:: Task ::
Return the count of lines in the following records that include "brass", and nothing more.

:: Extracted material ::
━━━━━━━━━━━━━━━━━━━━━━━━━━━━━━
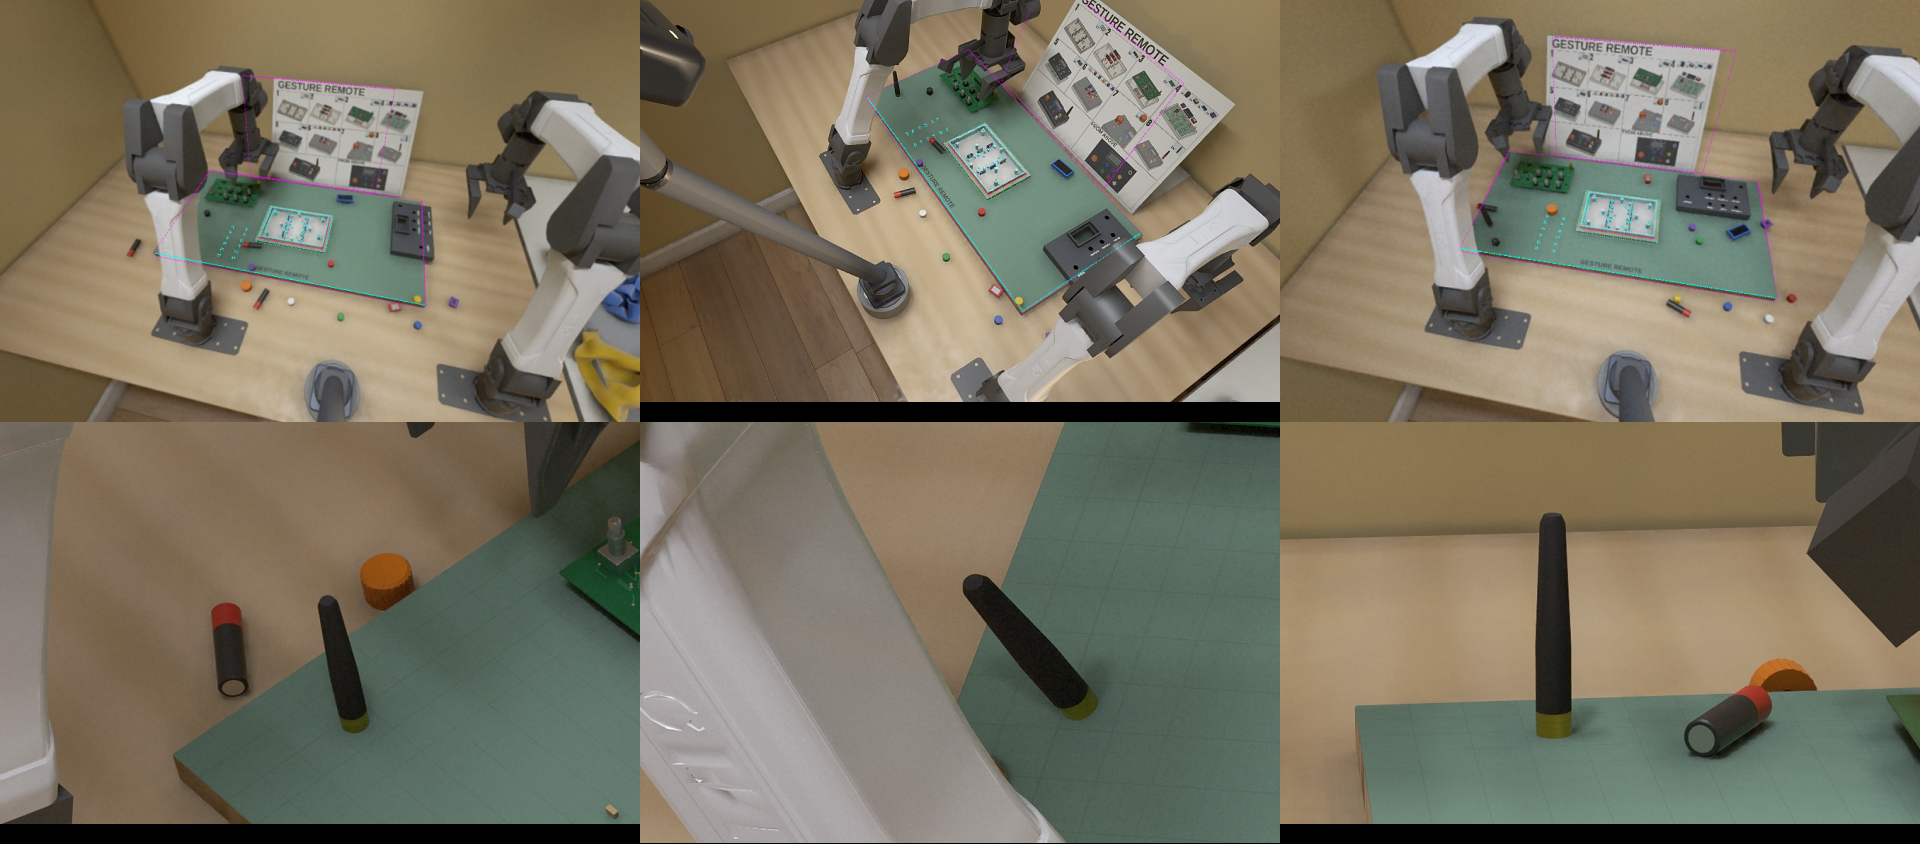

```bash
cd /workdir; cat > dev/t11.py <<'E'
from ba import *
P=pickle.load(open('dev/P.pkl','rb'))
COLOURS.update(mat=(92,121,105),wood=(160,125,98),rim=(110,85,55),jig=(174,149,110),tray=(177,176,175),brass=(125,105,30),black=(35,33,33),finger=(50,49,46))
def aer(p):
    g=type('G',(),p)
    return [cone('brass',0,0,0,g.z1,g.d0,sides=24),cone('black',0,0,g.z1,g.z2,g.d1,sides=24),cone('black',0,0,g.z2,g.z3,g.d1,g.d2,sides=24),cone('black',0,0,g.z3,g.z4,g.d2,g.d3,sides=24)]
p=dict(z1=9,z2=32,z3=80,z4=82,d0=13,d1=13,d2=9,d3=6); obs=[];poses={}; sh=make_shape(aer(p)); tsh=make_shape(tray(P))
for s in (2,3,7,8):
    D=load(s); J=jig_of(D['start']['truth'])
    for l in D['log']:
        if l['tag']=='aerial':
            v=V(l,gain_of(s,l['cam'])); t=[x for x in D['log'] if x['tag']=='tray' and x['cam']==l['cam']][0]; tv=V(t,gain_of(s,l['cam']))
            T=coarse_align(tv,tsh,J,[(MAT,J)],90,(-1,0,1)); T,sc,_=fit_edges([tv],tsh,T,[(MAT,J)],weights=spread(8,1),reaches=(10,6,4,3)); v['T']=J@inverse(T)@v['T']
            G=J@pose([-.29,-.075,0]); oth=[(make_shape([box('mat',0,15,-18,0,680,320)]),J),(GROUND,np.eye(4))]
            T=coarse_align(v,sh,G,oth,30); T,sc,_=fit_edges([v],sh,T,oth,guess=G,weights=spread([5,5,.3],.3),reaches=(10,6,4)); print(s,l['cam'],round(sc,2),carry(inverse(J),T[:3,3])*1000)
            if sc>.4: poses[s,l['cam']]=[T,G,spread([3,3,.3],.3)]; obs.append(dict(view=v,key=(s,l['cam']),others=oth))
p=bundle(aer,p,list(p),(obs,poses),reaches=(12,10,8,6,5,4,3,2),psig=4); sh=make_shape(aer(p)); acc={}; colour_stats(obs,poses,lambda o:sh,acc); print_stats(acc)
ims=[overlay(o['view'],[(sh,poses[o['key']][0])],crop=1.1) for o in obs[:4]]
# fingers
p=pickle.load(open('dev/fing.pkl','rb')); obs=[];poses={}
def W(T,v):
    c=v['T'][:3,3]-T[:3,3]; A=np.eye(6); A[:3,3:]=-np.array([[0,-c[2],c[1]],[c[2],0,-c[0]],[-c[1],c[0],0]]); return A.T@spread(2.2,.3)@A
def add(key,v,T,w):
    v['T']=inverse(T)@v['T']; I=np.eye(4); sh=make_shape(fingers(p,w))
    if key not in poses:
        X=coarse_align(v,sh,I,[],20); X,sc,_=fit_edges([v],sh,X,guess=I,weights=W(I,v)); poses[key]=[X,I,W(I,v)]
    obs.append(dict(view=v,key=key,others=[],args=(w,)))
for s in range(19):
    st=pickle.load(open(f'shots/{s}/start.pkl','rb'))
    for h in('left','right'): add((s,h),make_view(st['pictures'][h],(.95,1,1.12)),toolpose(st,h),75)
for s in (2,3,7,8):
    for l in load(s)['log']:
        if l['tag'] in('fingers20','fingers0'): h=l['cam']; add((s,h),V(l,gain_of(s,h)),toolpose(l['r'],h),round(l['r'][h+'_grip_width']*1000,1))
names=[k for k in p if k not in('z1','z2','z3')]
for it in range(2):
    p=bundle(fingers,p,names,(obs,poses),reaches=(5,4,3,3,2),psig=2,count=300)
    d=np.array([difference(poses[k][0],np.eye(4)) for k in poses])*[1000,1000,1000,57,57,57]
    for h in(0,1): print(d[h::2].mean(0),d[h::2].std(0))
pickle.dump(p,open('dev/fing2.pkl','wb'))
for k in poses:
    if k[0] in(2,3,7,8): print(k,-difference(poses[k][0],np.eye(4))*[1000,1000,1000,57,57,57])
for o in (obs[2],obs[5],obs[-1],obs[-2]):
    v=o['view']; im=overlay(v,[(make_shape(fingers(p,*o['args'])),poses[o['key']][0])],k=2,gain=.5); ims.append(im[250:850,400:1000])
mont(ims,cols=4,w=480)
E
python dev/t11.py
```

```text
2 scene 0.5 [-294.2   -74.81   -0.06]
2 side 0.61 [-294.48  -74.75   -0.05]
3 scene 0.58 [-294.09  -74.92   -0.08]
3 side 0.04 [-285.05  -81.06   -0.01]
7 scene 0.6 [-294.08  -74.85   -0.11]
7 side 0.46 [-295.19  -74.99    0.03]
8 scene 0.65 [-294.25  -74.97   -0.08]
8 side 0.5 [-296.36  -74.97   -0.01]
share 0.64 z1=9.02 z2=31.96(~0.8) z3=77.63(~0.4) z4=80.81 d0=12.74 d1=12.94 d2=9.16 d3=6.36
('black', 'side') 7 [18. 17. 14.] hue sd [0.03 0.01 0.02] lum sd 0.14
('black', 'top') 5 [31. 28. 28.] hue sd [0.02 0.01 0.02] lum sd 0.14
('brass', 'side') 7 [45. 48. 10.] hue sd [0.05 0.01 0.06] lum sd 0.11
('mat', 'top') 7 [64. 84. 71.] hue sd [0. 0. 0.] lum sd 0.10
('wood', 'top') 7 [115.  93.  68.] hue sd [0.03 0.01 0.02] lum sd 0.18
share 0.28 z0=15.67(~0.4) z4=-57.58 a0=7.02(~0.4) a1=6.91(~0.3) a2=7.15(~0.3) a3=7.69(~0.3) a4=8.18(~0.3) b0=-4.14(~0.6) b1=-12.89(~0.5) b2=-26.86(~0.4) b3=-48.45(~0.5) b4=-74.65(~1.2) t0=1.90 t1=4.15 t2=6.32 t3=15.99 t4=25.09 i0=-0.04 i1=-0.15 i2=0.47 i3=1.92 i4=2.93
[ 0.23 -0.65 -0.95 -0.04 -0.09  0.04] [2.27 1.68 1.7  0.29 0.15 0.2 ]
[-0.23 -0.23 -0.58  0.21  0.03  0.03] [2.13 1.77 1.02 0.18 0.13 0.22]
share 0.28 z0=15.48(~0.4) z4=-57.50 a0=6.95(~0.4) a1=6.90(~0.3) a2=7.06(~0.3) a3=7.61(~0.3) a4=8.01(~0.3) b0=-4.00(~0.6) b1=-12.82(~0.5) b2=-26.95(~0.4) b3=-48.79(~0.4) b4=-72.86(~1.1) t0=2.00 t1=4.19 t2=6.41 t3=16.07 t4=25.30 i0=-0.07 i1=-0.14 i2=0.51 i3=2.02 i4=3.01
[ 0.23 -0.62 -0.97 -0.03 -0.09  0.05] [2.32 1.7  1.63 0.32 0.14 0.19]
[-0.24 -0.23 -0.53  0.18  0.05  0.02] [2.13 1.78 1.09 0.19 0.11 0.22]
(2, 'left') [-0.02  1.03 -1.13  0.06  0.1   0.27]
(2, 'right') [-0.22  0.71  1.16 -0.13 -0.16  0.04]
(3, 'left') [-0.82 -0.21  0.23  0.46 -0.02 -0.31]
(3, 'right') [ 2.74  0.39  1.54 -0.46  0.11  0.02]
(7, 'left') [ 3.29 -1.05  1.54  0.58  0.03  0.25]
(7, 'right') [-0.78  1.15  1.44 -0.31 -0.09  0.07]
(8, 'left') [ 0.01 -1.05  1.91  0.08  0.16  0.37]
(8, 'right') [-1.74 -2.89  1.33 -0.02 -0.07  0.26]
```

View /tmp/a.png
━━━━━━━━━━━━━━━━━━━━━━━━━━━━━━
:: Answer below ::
3